If I noodle around having lots of ideas about gender and seize on complex descriptions that seem to fit how I feel better than just unqualified "female", then I could be providing ammunition for sexists who make all kinds of generalizations about all women. Eg women are always more emotional than logical, women always want to have children, women are always exclusively attracted to men, women care about shopping and handbags... Perhaps I ought to be making a political point that I'm a woman, and I'm not like that (or any number of other stereotypes), rather than conceding that I'm not really all that female. I sort of hope that one way round that is to make very clear distinctions between gender performance and gender identity (in addition to the already very useful distinction between gender and sex).

But on the other hand, if I insist on a gender identity that requires whole paragraphs to describe, am I making things worse for people who actually are trans*? I definitely know people and have read of many others for whom having an internal identity that mismatches the box the rest of the world wants to shove them into is a source of serious problems and dangers. For me it's pretty much just a curiosity, really, so maybe I should just shut up and stop as it were trying to be cool and different. I also suspect that my feeling of not having much gender identity may come from being in a situation where I can just be who I am and nobody really cares very much what sort of genitals I have. When I was a kid I got into fights with anyone who in any way doubted that I was a girl (which, um, didn't exactly help because girls weren't supposed to respond to insults with physical fighting...) so I must have had some sense of gender identity then. If a lot of people went around trying to tell me that I wasn't really a woman (for example because my birth certificate said I was a male baby [counterfactually], or because I care more about my career in a relatively male-dominated field than about makeup and babies [which is actually the case, I'm just lucky to live in a situation where it doesn't matter]), I might in fact discover that I do have a strong gender identity after all.

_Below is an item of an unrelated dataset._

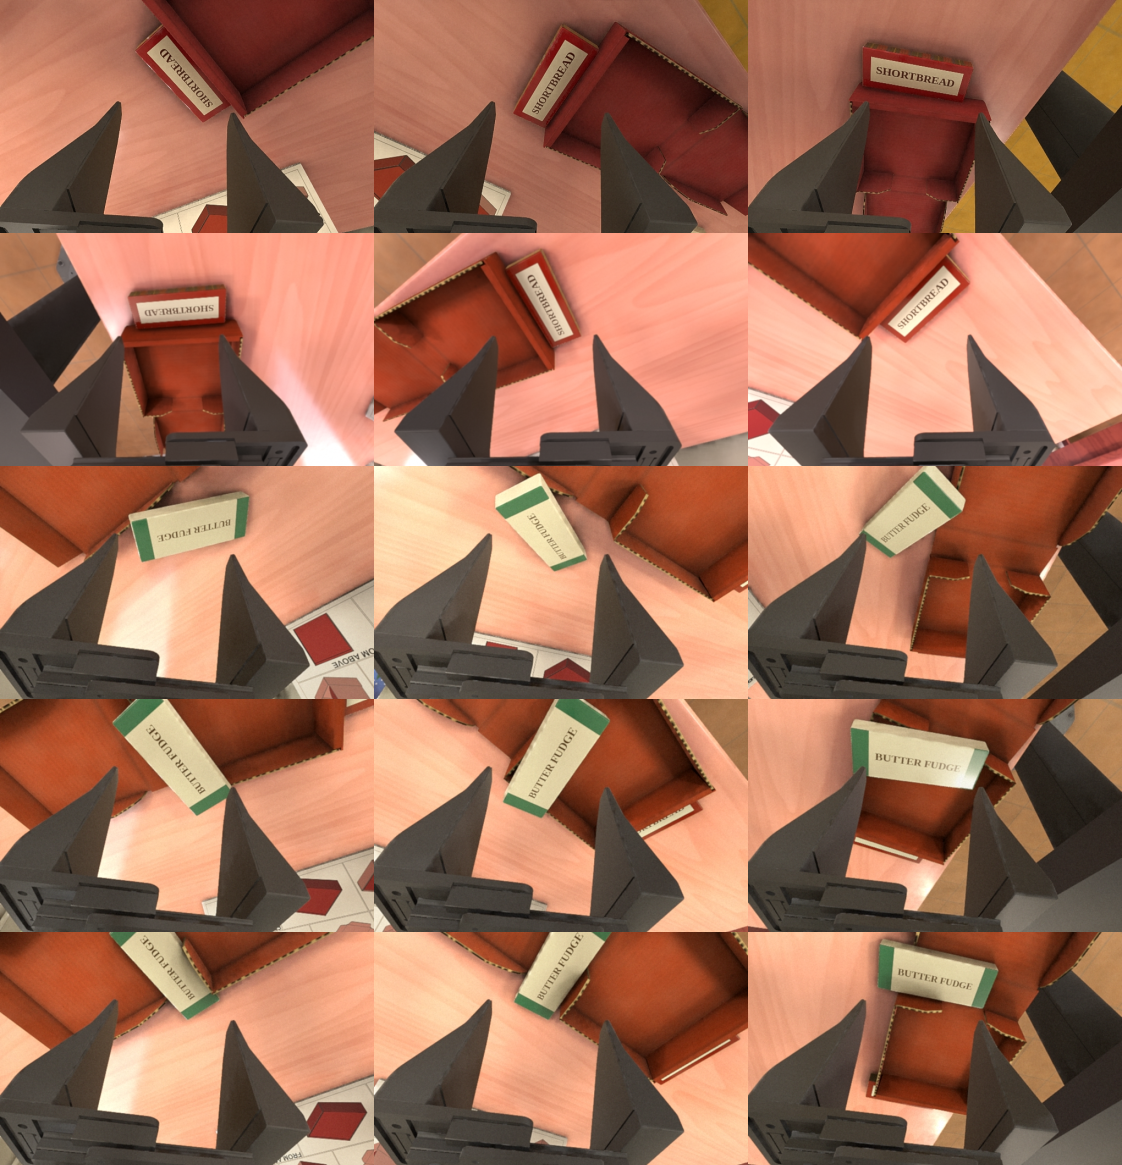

This seems to fall straight into the horrible mess where a lot of feminists end up embracing really transphobic ideas. Pretty much everybody, even the most cissexual and cisgendered person ever, feels to some extent uncomfortable with feminine social roles, because society is sexist, duh, and nearly everything that's considered female or feminine is less valued and less powerful than everything that's considered male. And even where female things are equally valued or even more valued, very few people of any gender want to accept absolutely the whole essentialist package because nobody is a "typical" woman in every respect, such a creature doesn't exist. So feminists quite reasonably want to work for a world where it's possible to have a thoroughly female identity and yet still be an individual, and still have access to economic and political power and genuine respect and so on. Which can make it really hard to understand why someone would ever reject the gender category assigned to them, because you believe politically that gender categories don't define who you are.

There seems to be some willingness to concede that if you're actually trans, if you have a strong internal sense and / or a physiological condition such that your sex doesn't match the one assigned based on a cursory glance at your crotch when you were born, you have the right to be who you are. But if you're just in some kind of ill-defined non-traditional gender situation thingy, you should stick to the sex you were assigned at birth in order to help convince the world that gender doesn't have to restrict your life. Or perhaps you should be "out and proud" about it in order to make things easier for other people who are, for want of a better word, non-binary in some way.

I also keep coming back to the liberal bubble problem. I can make a post like this and people may disagree with me, but it's not likely to have any serious social repercussions. Indeed, the most likely source of drama that might show up in response to this is people telling me I'm not sufficiently supportive of people on the trans* spectrum. I'm acutely aware that for many people a post like this would be a provocative "coming out" statement and they'd only desperately hope that it wouldn't lose them friends or their job or their family or even make them the target of violence. I saw a discussion on FB a while back where a person was complaining about transphobic humour, and there was a comment to the effect that the commenter (someone involved in Cambridge Queer circles I think) had never encountered any actual jokes directed at trans people, but was annoyed by straight cis men making sarcastic comments about politically correct language for discussing gender issues. I don't want to minimize that too much; clearly it is harmful and rude for people to be sarcastic about eg people identifying as a complex gender rather than just "being" male or female. But what proportion of genderqueer people move in circles where genderqueer is even a concept that people can make sarcastic jokes about?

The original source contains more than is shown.